He regretted his decision almost immediately, as her face… Well. It had been pretty, at some point. He could see that even now, mutilated as it was. She still had one purple eye, some pleasant laugh lines, but really, it all served to make it seem worse. Gryphons ate non-sentient meat, that was common knowledge, and he had worked in a restaurant back in Las Pegasus. He’d seen ground beef before, but that was a mare’s eye right in the middle of it!
Shivering, he rolled her back onto her stomach, trying his damndest to forget what his own subconscious had apparently thrown at him. Glancing around, he saw the tape recorder again, and picked it up in a slightly less blood-stained spot. With a press of the play button, it began to emit a familiar voice, however static-tinged.
“Log…uh…342. Date is August 12th, 1977. Just a quick bit of plastic surgery. Muzzle work. Patient has chosen to remain anonymous for this log. Surgeon is Dr. Scalpel, AKA myself.” The recorded voice cut out then, with a pop. It resumed almost immediately, but Tinkertoy could tell it had skipped ahead quite a lot in the interim. “-four-oh silk and… done.”
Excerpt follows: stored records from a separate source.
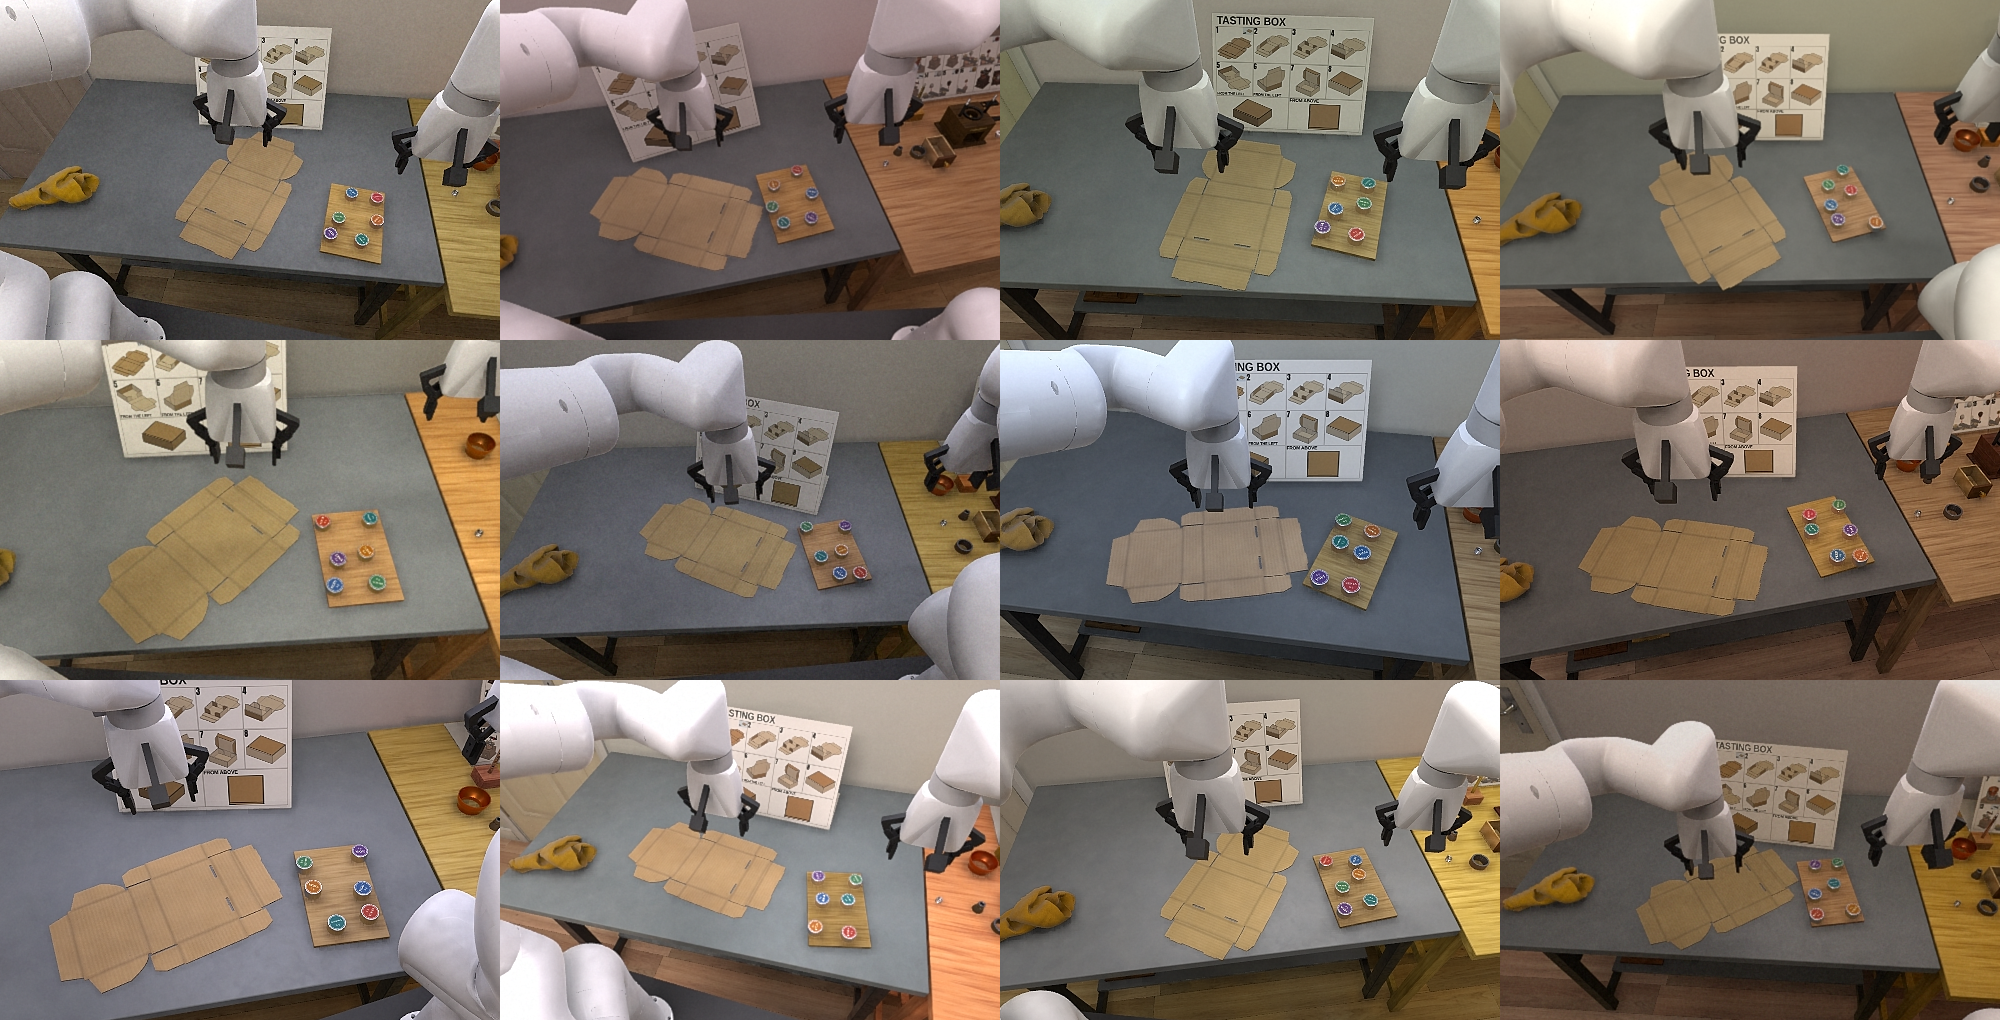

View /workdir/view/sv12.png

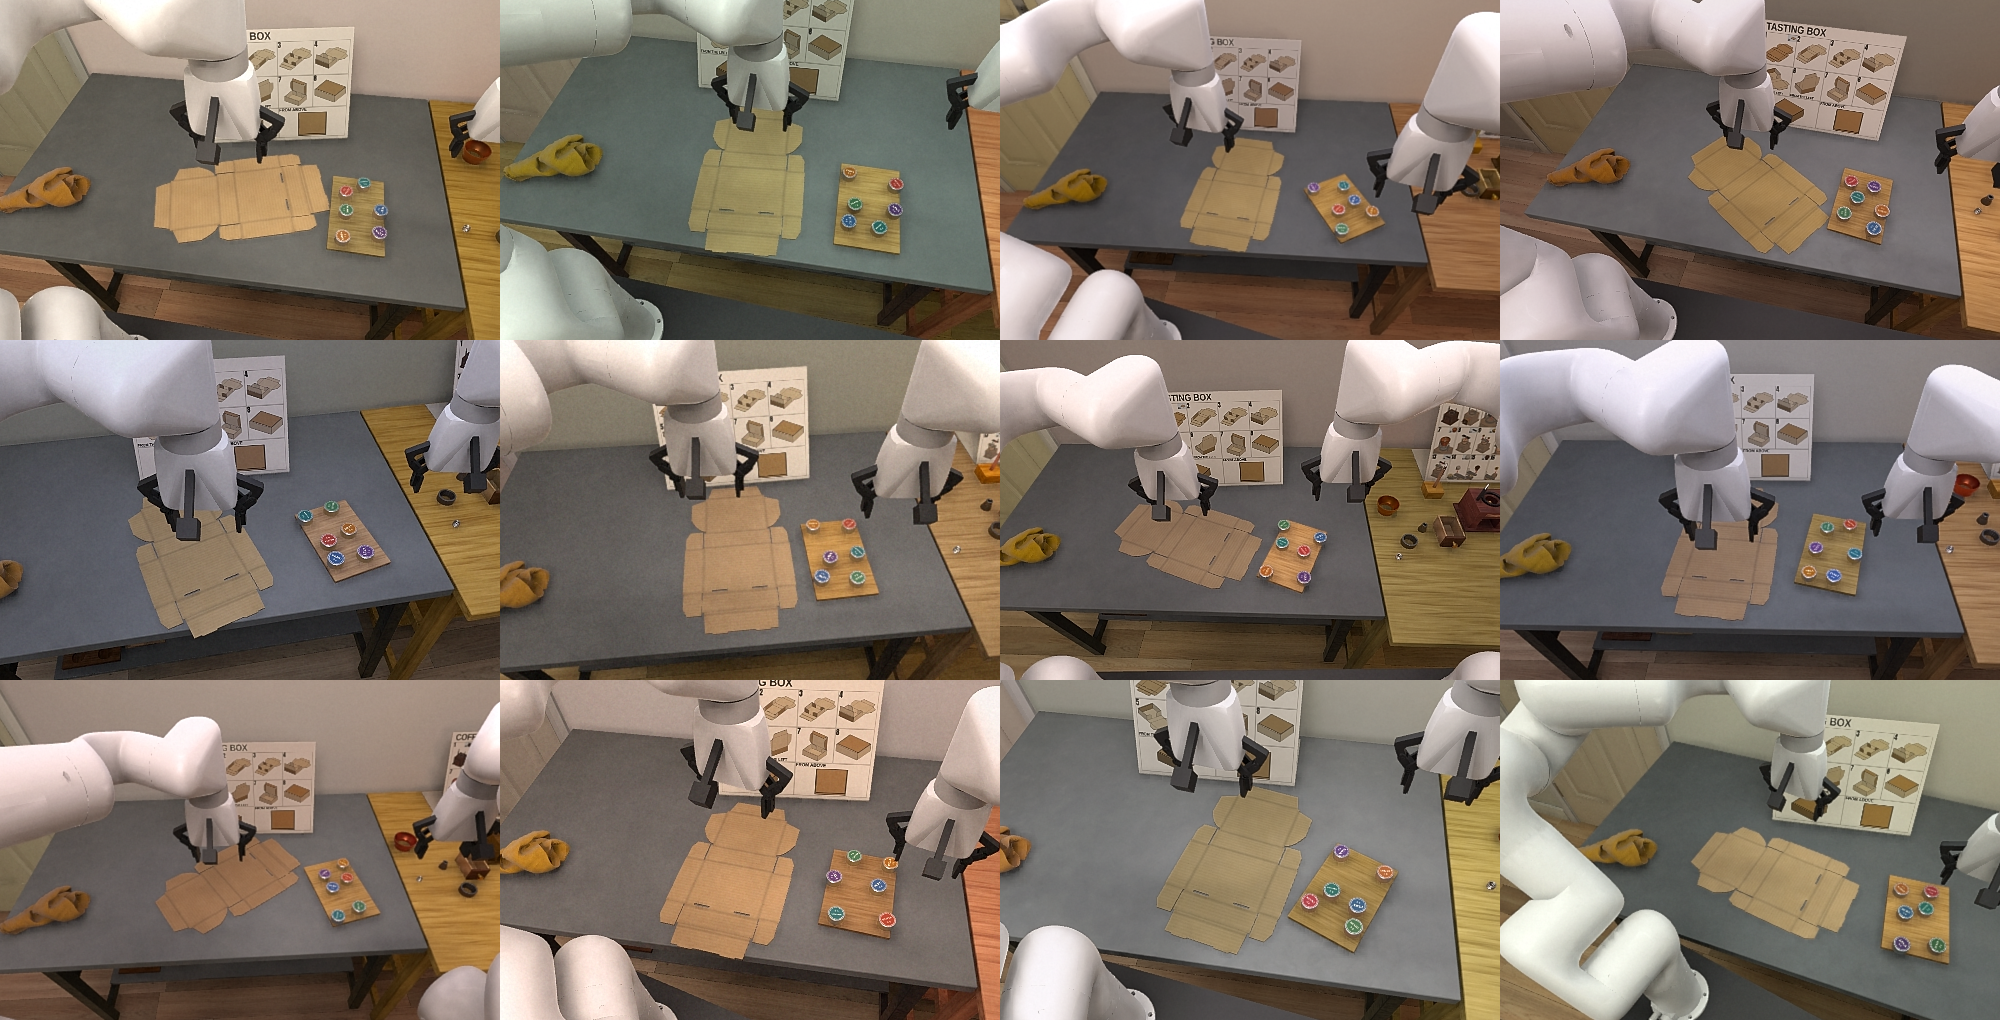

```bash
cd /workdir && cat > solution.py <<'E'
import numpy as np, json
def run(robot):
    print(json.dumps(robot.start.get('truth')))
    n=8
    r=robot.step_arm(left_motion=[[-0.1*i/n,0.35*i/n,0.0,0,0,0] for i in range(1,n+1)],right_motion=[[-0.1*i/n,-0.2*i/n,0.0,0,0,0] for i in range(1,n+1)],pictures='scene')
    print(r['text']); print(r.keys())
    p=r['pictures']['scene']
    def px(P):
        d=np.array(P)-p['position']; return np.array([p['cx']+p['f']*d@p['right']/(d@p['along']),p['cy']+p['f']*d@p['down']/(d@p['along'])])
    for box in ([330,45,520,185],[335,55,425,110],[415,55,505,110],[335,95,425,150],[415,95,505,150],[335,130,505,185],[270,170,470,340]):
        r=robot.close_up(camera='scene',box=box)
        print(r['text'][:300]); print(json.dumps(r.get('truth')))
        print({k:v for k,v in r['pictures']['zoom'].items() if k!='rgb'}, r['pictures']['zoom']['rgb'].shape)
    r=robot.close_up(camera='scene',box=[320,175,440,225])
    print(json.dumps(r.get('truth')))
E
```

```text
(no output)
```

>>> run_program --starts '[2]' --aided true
Another voice, a mare, spoke. “The muzzle looks terrific, Dr. Scalpel. …Doctor?”
“You know, looking at her now… I didn’t realize how much her face sags… Scalpel.”
“Excuse me?”
“Scalpel!”
“Uh, Doctor, she’s not booked for a face lift…”
“Let’s just come in here, and…” the sound of whistling, out of tune and weirdly flighty, began filtering through the speaker. It was not the whistle of a sane pony.
“Doctor… Stop cutting… Doctor, stop cutting… Get me the chief of surgery! Get me the chief of surgery now!” The recording died with a squeal, the tape inside the machine whirring of the wheel and becoming tangled, yanking more of itself into the gears until the whole thing died with a sound like a mouse being hit with a claw hammer. Tinkertoy stared at the device, and an outside observer would have just seen him staring into space. In truth, his mind was going a million miles an hour.
Something was off about this dream. Luna was right, when she said it was too vivid, as though he was remembering a place he had visited before. And yet… The answers wouldn’t come. He still didn’t know what was going on, or why he didn’t remember this place.
But he did know the answers were within that vault.
Leaving the tape recorder by the savaged mares’ body, he strode towards the massive vault door, inspecting it as well. It looked out of place, and for several reasons. First was the thick layer of dust lying on its surface. He wiped a hoof across the metal, and it came back with a coating of light brown dirt, like he had seen back in Las Pegasus, in the Moojave desert.
Second, it just didn’t seem to belong in the first place. Like the room had warped to fit it, the ceiling seemed to have stretched a few feet, the metal screws themselves being several feet wide. Had the door been designed to open outwards, it wouldn’t have been able, as the sudden drop in the ceiling would have made an effective doorstop.
He looked at the only recognizable markings, the numbers 101 stenciled military-style across a flat spot midway up, and had no idea what they meant. Only the vaguest inkling that they should’ve meant do much more. The whole vault was shaped like a giant gear, something else that should’ve meant something, but no secrets revealed themselves.
Luna’s voice came once more from the radio. “Tinkeirtoy! Something wicked thine way comes! To quote thy friend, Wouldst thou kindly hide somewhere?” In an instant, Tinkertoy was searching the room for anywhere large enough to hide him. His eyes settled on the cabinet he’d seen earlier, and he clambered into it, holding the door closed after himself. He watched the room from the safety of the broken door.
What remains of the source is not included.